Il y a quelques mois, j’ai accepté de répondre aux questions de Joanne Follorou, dans le cadre d’un projet d’études sur la représentation des femmes dans la littérature, mené conjointement avec Marie Andrès et Ameline Walle. Ce projet, auquel ont participé d’autres écrivaines et dessinatrices, ne sortira pas du cadre universitaire, mais, comme j’ai trouvé les questions très pertinentes, je me suis dit que notre entretien méritait d’être retranscrit ici.

Après tout, il a valu à ses autrices une très bonne note !

Je suis très intéressée par la planche « Sexisme internalisé » du tome 4 d’Alyssa, dans laquelle les personnages débattent de la place des femmes dans les mangas. Pouvez-vous nous donner votre avis sur ce problème ? D’après vous, les femmes en BD sont-elles souvent des stéréotypes ? Ces « femmes fortes » en BD (Atalante de Criss, Cixi dans Lanfeust…) sont-elles des types prédéfinis ? Quelle « case » remplissent-elles ? Quelle est leur fonction ? À quel cahier des charges doivent-elle répondre ?

Mon avis est pas mal résumé dans la planche. En bande dessinée comme ailleurs dans la fiction, les femmes souffrent d’une représentation à la fois inférieure en nombre à la réalité et biaisée. Dans la plupart des œuvres, le personnage par défaut est un homme blanc hétérosexuel. Le héros a besoin de discuter avec un individu quelconque pour faire avancer son cheminement ? C’est un homme. Il a un accrochage en voiture ? L’autre conducteur est un homme. Il achète un paquet de chewing-gum ? Le vendeur est un homme. Ce n’est pas systématique mais très fréquent et, lorsqu’on sort de ce schéma, c’est que le genre de la personne a une importance dans l’histoire : c’est le début d’une histoire d’amour, ou d’un attachement paternel, ou ça sert à souligner les préférences sexuelles du héros ou son rapport aux femmes…

Je pense que c’est dû au fait que, dans notre société, le masculin est le neutre par défaut. Cela demande un gros effort de passer outre ce réflexe, même pour des auteurs pas sexistes, même pour des autrices !

Lorsque les femmes sont bien présentes, elles incarnent la plupart du temps un stéréotype : la mère, la putain, la naïve innocente, mais aussi la femme forte qui est teeeellement supérieure aux hommes mais sera rarement la chef, l’élue, et aura souvent besoin que le héros vienne à son secours, quand bien même elle aurait été présentée comme le dépassant en tout ! Les rôles de femmes de caractère sont aussi des fantasmes masculins… Je n’ai aucun problème avec le fait que ces fantasmes existent et soient mis en scène, mais j’en ai un avec le fait qu’ils trustent le paysage et soient présentés comme des normes dans des œuvres au traitement réaliste. Leur surreprésentation, outre qu’elle dénote une paresse intellectuelle des auteurs, a des effets concrètement néfastes sur l’image des femmes, ou de « la femme », comme disent beaucoup de gens, et ce terme ne me semble pas innocent. Il y a « les hommes », dans toute leur diversité, et « la femme », cet écart à la norme, dans son unité.
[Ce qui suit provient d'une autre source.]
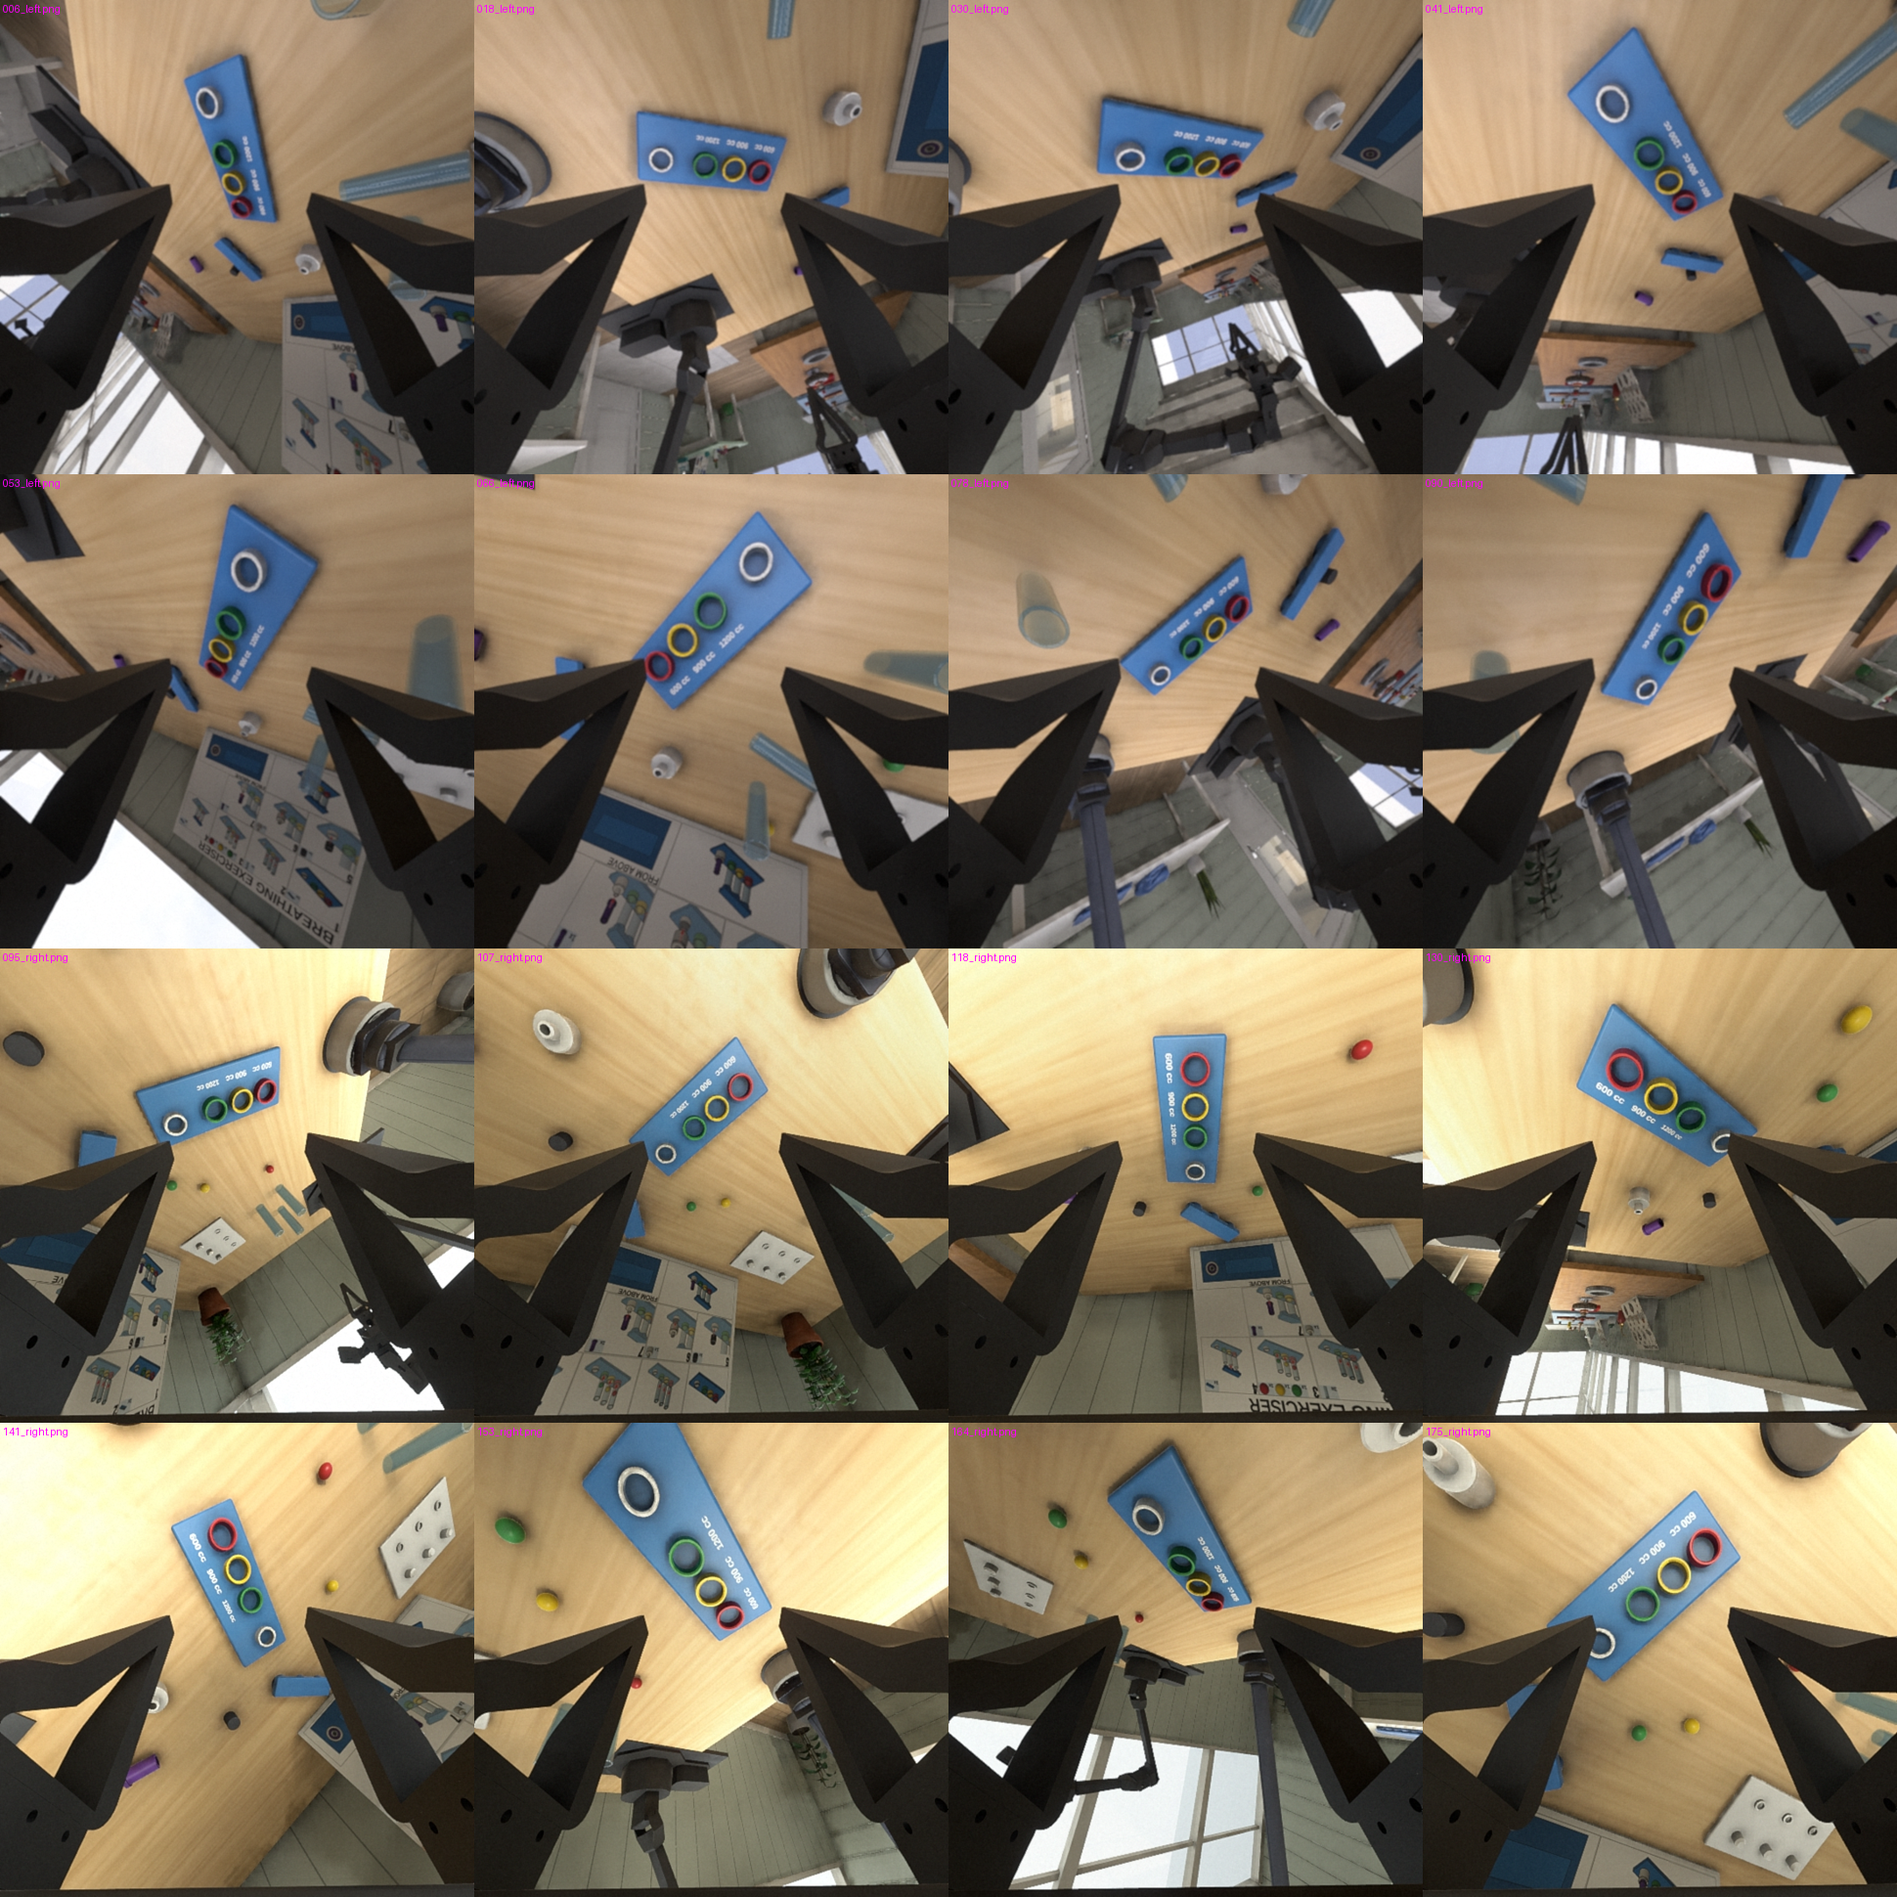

Dans les œuvres jeunesse et la pop culture, on assiste souvent à une situation caricaturale très précise : le groupe de héros est constitué de, par exemple, le leader courageux, l’intello réservé, la brute au grand cœur, le rigolo gaffeur et… la fille. Le personnage féminin n’est pas héroïque, intello, brute ou rigolo. Il n’est caractérisé que par son genre, et doit le représenter entièrement. En pratique, ça la rend souvent forte mais fragile, courageuse mais casse-burnes, maligne mais perdue, drôle malgré elle, râlant sur le sexisme de ses compagnons comme s’il s’agissait d’un petit défaut innocent auquel elle réagit avec une sensibilité quasi hystérique… Il faut qu’elle ait tout ce à quoi les filles peuvent vouloir s’identifier et tout ce sur quoi les garçons peuvent fantasmer. Comment pourrait-elle être une personne ?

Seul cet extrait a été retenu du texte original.